Their culture evolved to a point where the dead were treated like royalty. Graveyards belonging to Old Europe were laden with headdresses and necklaces, all crafted in copper. One of the tombs featured the largest collection of gold artifacts ever discovered.

But the hallmarks of their civilization were, undoubtedly, the terracotta “goddesses,” anthropomorphic statues meant to express fertility. For many years, researchers thought that the images were just statements of the important role the women played in those societies, but new investigations have uncovered the fact that the culture was in fact highly advanced for its time, as far as visual language went. According to experts currently investigating archaeological sites in the region, it would appear that the Old Europe culture was so developed that it could merit the term “civilization.”

For the first time ever, artifacts belonging to this amazing people, collected from museums in Romania, Bulgaria and Moldova, are on display at the Institute for the Study of the Ancient World at the New York University. The display, called “The Lost World of Old Europe: the Danube Valley, 5000-3500 B.C.,” opened there last month. “Old Europe was among the most sophisticated and technologically advanced places in the world [at the time, and was contributing to the creation of] many of the political, technological and ideological signs of civilization,” the exhibition's curator, David W. Anthony, explains. He is a Hartwick College professor of anthropology.
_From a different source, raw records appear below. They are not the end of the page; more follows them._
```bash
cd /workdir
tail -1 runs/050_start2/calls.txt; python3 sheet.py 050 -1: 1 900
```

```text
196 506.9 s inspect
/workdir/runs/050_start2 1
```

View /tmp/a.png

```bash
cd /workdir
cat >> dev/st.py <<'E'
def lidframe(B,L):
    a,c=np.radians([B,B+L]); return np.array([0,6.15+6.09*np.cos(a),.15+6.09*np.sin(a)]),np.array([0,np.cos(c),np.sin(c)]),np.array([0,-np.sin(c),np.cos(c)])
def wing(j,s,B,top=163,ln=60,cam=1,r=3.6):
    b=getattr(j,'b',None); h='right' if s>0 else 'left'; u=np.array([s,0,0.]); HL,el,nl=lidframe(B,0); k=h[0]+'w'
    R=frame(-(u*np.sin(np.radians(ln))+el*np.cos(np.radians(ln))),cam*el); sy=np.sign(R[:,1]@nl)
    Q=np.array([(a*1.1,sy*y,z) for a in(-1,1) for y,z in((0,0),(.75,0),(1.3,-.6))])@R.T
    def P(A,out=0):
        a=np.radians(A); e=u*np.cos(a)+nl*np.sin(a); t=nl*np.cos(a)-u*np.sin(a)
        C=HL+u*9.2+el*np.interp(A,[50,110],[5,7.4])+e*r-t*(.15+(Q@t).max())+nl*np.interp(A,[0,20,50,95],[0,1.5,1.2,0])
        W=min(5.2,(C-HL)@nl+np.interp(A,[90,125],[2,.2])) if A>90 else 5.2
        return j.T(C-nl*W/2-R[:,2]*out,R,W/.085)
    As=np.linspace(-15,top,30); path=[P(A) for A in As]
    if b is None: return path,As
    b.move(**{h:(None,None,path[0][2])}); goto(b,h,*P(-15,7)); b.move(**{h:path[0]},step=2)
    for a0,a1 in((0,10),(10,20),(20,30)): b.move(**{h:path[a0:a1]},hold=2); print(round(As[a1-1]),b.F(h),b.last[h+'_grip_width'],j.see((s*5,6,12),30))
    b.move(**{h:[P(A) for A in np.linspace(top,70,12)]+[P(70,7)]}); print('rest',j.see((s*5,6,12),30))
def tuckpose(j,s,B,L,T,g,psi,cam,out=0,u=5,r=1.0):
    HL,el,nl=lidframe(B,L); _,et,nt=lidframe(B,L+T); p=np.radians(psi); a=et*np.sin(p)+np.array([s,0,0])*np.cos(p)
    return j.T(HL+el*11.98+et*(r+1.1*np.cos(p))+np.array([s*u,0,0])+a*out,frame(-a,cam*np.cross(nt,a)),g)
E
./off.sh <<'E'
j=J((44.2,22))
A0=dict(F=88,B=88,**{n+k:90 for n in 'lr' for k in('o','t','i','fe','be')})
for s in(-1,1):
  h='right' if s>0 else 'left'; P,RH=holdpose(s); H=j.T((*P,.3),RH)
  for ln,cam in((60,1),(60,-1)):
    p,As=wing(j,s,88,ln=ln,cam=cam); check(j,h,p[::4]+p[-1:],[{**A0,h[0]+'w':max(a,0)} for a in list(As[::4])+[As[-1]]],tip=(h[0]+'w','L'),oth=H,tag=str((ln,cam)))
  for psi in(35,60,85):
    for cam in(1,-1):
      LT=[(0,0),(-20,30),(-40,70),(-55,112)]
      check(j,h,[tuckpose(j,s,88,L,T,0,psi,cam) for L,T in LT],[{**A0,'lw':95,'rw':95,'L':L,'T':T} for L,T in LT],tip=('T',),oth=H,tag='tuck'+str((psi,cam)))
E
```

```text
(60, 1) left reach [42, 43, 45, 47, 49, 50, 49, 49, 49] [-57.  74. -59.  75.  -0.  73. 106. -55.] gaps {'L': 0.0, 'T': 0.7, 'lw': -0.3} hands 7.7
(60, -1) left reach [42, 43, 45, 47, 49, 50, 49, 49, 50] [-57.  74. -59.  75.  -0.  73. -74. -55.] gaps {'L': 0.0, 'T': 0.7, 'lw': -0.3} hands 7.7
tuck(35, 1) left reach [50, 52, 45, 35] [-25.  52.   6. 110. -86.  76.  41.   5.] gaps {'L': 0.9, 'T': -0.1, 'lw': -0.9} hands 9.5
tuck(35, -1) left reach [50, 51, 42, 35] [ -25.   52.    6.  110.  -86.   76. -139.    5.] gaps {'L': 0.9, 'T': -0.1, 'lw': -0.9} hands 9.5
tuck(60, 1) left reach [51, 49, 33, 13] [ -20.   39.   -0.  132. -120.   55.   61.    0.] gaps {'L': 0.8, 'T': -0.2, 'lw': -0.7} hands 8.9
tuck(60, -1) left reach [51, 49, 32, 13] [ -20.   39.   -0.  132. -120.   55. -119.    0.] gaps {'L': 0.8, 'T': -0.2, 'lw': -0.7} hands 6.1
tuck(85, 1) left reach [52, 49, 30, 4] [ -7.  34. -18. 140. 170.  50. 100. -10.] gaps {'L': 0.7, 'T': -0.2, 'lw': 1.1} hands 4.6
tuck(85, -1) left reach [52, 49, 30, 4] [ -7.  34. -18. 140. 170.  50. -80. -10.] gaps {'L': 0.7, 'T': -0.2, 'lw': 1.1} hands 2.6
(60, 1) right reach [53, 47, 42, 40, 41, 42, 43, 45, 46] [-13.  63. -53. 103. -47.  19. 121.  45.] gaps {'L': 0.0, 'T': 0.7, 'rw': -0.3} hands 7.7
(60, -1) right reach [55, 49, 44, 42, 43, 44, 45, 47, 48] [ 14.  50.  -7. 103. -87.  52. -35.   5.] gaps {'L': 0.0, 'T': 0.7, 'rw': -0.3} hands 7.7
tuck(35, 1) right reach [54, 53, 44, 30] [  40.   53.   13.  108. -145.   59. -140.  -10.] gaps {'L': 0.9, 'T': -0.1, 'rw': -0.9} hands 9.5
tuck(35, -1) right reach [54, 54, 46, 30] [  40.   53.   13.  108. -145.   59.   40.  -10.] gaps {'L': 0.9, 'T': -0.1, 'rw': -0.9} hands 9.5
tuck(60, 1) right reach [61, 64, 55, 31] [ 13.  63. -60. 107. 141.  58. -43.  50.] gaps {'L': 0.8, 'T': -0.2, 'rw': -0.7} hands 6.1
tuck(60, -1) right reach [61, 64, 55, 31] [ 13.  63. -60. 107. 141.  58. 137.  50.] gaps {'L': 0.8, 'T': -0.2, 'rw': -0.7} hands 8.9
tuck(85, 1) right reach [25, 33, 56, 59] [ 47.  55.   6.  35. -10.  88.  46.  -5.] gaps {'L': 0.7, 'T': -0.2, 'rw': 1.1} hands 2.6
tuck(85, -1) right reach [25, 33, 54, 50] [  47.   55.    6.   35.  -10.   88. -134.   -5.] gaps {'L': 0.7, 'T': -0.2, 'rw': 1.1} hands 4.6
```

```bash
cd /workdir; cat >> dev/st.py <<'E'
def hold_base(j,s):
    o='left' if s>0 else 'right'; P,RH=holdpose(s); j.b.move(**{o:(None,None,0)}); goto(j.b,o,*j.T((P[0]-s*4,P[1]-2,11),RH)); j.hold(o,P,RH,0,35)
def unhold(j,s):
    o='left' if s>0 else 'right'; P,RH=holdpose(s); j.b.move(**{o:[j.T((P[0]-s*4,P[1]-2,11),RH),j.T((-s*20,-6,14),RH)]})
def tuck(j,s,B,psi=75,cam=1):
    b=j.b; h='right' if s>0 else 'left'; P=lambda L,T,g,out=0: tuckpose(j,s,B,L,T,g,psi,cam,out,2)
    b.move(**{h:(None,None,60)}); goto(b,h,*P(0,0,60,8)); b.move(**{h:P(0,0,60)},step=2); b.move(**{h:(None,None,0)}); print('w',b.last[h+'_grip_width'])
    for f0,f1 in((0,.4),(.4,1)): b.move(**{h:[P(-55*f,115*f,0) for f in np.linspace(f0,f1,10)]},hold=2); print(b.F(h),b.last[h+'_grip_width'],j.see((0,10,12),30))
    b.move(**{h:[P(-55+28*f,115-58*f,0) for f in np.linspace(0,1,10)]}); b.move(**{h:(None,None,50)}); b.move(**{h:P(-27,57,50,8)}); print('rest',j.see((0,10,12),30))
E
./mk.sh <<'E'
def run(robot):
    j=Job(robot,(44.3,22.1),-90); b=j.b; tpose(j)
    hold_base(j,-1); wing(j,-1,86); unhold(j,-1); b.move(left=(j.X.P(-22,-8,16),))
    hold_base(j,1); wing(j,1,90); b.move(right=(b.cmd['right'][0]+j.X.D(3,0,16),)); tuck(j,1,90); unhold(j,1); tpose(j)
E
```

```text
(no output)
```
Over the past few years, Romania has become a huge attraction for archaeologists, who come here to study sites dating back thousands of years, far before the advent of civilizations such as the Greeks and the Romans. In addition to Old Europe, the Cucuteni culture also became a subject of interest for many historians. In addition, paleontologists and archaeologists studying the Pestera cu Oase (the Cave with Bones) formation in the Carpathian mountains discovered here the oldest ancestor of humans that came to Europe, more than 35,000 years ago.